How RAG Unlocks the Value of Unstructured Documents
Wissly transforms documents of all kinds into usable enterprise knowledge assets. It automatically processes more than 10 document formats, including PDF, Word, Excel, PowerPoint, and HWP (Hangul), and unifies them into a single, searchable knowledge base.
This is made possible through the following RAG preprocessing strategies.
Key 1) Semantic Chunking: Splitting Documents by Meaning, Not Length
Using entire documents in RAG preserves context, but often results in lower retrieval accuracy and higher costs. On the other hand, splitting documents into overly small chunks makes retrieval easier but risks losing critical context needed to generate accurate answers.
Wissly addresses this trade-off by chunking documents based on semantic boundaries rather than character count.
Examples include:
Transitions between paragraphs or sections
The flow from explanation to conclusion
Contextual boundaries before and after tables or images

Because the optimal unit of meaning varies by document type, Wissly applies format-specific chunking strategies. For instance, PDFs often benefit from denser chunking, while PPTs or Excel files are more naturally segmented by slides, sheets, or tables.
Key 2) Extracting Hidden Text with OCR
Many enterprise documents contain information that is not directly machine-readable—such as scanned images, embedded tables, or charts. Traditional text-based search or RAG systems often miss this data entirely.

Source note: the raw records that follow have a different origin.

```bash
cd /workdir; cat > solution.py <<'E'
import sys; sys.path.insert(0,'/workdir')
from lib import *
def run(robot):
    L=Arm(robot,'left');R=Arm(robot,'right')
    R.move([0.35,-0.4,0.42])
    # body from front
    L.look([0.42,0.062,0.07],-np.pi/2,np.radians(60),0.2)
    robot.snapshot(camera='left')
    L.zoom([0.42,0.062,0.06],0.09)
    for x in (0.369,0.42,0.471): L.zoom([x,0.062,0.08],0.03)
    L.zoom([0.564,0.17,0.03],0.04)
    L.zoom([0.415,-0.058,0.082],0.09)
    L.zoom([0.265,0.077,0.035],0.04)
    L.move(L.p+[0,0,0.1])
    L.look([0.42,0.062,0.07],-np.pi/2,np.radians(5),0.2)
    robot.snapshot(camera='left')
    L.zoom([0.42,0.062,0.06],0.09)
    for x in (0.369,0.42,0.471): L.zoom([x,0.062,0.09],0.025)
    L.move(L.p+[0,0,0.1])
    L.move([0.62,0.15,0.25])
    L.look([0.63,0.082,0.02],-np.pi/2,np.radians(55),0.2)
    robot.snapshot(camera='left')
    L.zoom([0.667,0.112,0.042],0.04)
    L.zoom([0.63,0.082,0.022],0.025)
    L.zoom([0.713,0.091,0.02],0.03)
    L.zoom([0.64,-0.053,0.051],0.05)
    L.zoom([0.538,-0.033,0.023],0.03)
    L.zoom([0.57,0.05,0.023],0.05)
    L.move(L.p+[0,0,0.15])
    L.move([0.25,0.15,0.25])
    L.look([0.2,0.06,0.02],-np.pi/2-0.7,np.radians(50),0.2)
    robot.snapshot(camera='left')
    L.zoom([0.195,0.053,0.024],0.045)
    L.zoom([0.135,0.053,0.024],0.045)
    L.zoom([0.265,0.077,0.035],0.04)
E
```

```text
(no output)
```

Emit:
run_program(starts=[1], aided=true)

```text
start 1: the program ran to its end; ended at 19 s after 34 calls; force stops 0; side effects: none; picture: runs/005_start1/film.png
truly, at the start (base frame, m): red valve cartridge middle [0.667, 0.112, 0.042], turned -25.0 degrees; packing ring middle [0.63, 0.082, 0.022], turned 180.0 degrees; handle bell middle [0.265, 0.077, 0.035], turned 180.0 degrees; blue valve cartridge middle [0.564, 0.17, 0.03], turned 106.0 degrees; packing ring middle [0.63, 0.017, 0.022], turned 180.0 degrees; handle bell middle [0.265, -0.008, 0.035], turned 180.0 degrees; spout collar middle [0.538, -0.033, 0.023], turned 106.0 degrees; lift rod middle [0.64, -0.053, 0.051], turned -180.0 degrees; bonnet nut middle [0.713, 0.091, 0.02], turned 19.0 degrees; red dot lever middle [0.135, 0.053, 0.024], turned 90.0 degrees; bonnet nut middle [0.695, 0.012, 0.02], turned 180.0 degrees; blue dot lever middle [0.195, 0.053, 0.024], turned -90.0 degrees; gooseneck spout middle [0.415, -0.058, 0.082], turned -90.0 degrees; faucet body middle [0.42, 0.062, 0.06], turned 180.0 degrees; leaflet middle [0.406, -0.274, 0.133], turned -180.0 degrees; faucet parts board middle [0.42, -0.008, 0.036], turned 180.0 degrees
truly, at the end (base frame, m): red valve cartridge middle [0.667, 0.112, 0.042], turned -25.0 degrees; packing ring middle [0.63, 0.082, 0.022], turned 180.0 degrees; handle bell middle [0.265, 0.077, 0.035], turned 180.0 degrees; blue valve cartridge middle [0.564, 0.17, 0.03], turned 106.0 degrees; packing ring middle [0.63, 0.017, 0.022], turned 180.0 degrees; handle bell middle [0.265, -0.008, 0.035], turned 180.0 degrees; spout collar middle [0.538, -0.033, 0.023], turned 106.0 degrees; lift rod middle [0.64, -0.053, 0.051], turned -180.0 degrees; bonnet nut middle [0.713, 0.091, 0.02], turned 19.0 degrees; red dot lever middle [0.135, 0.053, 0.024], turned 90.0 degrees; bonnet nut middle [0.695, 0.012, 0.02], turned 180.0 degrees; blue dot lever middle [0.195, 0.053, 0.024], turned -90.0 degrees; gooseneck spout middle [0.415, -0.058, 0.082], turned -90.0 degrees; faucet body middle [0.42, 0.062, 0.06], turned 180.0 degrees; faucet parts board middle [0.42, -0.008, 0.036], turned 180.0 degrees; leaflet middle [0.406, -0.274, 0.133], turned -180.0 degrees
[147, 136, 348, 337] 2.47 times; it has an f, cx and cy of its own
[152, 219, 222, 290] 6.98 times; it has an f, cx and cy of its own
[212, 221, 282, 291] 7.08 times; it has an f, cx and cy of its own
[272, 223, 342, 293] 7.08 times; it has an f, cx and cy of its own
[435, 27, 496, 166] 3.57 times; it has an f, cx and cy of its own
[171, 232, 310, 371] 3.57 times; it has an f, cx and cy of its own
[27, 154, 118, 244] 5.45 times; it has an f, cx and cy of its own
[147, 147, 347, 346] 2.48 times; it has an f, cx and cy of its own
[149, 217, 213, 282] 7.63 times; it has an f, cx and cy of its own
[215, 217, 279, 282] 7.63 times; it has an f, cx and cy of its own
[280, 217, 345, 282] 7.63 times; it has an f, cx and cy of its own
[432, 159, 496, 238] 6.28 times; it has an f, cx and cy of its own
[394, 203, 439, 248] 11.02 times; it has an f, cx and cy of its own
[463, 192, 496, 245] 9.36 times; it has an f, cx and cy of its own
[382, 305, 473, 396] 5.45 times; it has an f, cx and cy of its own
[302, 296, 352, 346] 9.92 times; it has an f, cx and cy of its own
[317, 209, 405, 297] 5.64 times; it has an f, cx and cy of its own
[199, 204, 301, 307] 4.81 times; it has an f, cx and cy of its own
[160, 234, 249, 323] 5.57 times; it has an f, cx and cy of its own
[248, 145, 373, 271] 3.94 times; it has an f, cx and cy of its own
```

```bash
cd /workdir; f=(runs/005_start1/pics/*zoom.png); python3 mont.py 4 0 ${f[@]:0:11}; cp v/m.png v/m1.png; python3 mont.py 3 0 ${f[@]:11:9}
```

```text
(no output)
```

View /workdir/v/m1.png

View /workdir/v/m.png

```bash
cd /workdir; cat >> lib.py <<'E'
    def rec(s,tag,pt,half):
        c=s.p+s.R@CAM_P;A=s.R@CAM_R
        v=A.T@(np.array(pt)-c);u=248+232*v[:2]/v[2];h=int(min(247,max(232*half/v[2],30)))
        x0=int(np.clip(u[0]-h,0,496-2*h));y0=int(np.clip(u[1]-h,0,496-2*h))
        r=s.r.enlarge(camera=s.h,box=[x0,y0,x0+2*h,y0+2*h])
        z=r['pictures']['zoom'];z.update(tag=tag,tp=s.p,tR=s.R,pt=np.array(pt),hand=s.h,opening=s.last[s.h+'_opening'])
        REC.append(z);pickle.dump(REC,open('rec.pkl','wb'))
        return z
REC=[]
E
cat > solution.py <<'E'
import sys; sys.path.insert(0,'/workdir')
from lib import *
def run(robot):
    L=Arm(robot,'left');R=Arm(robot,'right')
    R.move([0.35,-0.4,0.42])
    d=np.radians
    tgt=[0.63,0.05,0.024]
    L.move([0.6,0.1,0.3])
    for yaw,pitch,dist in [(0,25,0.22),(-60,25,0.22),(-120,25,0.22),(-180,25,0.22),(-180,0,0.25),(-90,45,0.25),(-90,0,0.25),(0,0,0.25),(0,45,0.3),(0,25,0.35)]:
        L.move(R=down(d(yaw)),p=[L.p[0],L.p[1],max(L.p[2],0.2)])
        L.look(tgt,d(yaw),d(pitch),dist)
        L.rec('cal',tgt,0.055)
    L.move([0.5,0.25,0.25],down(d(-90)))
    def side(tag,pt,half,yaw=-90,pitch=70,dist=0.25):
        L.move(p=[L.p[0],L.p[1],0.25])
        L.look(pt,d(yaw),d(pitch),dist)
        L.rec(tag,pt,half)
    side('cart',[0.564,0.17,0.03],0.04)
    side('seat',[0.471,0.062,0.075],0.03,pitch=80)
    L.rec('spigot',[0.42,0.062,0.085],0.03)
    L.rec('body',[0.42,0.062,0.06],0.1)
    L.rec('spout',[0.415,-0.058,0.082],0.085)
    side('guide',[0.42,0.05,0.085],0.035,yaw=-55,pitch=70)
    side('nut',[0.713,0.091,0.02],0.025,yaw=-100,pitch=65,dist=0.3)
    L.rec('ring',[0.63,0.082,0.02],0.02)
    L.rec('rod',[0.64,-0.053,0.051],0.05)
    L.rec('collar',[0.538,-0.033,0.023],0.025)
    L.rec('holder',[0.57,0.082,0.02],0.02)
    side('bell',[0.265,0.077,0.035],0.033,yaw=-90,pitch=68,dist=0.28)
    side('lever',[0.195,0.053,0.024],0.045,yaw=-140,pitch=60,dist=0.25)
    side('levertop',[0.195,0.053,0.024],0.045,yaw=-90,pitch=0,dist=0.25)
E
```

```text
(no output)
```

Wissly uses an OCR (Optical Character Recognition)-based, multi-format processing pipeline to extract text embedded within images. This allows numerical values in scanned tables or chart captions in reports to be used for retrieval and answer generation.
Crucially, OCR is applied selectively, not indiscriminately. Only regions identified as images are processed with OCR, ensuring both performance and cost efficiency. As a result, previously hidden information becomes fully searchable within the RAG system.
Key 3) Page Anchoring: Linking Answers Back to the Source
One of the most common questions users ask when interacting with AI is:
“Where did this information come from?”
To address this, Wissly implements page anchoring, which precisely links each chunk back to its original location in the source document.
Each chunk is stored with rich metadata, such as the document name, page number, and section title. This allows users not only to read the AI’s response, but also to immediately see where the information appears in the original document. With a single click, they can jump directly to the source page.
This approach goes beyond simply displaying citations—it turns AI-generated answers into verifiable, trustworthy information. Users don’t have to blindly trust the AI and can always review the original content when needed.
The Value of Turning Unstructured Documents into Searchable Knowledge
With a well-designed RAG pipeline, even unstructured documents can become knowledge assets that deliver precise answers on demand. Compared to manually searching through files, this approach enables faster, more accurate decision-making and dramatically reduces the time employees spend looking for information.
Semantic chunking, OCR-based multimodal processing, and metadata-driven page anchoring are the core components that transform neglected unstructured documents into practical AI-powered knowledge assets.
RAG is no longer just a technical trend—it has become one of the most practical and effective ways for organizations to truly leverage their documents.